After undergoing a $10 million hack over the weekend, decentralized finance protocol Rari Capital is coming up with a compensation plan to financially support its customers.
Specifically, as revealed via an official postmortem of the exploit on May 9th, the platform suffered financial damage equalling 2,600 Ether (ETH) – equivalent to 60% of every users’ fund in its Rari Capital Ethereum Pool.

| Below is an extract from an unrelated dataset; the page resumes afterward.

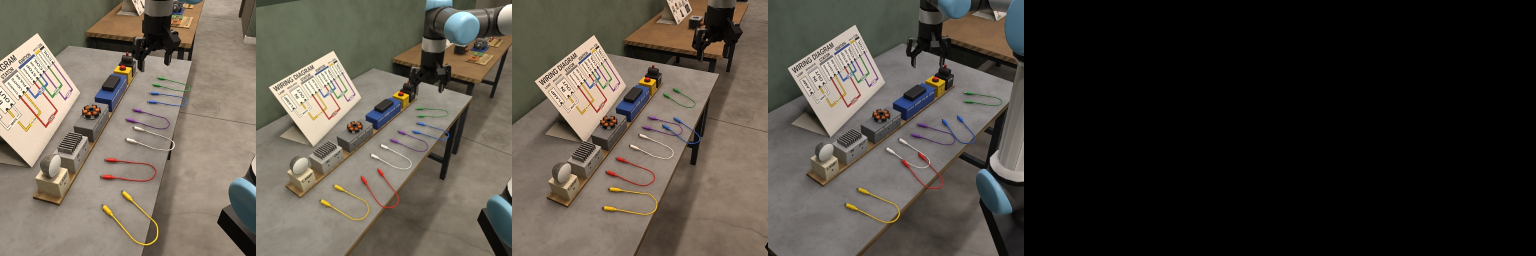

Rari enables automation for its yield farming via rebalancing users’ funds and pools.
Rari founder Jai Bhavnani reportedly disclosed that every protocol contributor cast their votes to send back the 2 million Rari Governance Token (RGT), previously dedicated to developer’s initiatives back to the project’s decentralized autonomous organization (DAO), for the reimbursement of users suffering from the hack.
Details of the distribution plan are reportedly still in the works by Rari Capital’s developers and community, Bhavnani reportedly claimed that tRGT token holders will have the eligibility to acquire a share of the DAO’s stablecoin reserves.
With the existing trading value for RGT reportedly standing at $13.36, the overall funds dedicated to the reimbursement will be equalling to approximately $26.7 million.
The Rari Capital Ethereum Pool reportedly makes deposits of ETH into Alpha Finance’s ibETH token, as included in its yield-generating methods. The hacker applied contract manipulation to withdraw additional funds compared to their initial deposit sum.
A flash loan was generated from the exchange dYdX in an effort to deposit ETH and make repeated withdrawals, draining the pool in the process.
The Rari Capital attack reportedly took place after a few recent significant exploits throughout the DeFi sphere, including ForceDAO losing $367,000 in April this year, and cross-chain DeFi protocol EasyFi losing up to $60 million on April 20th.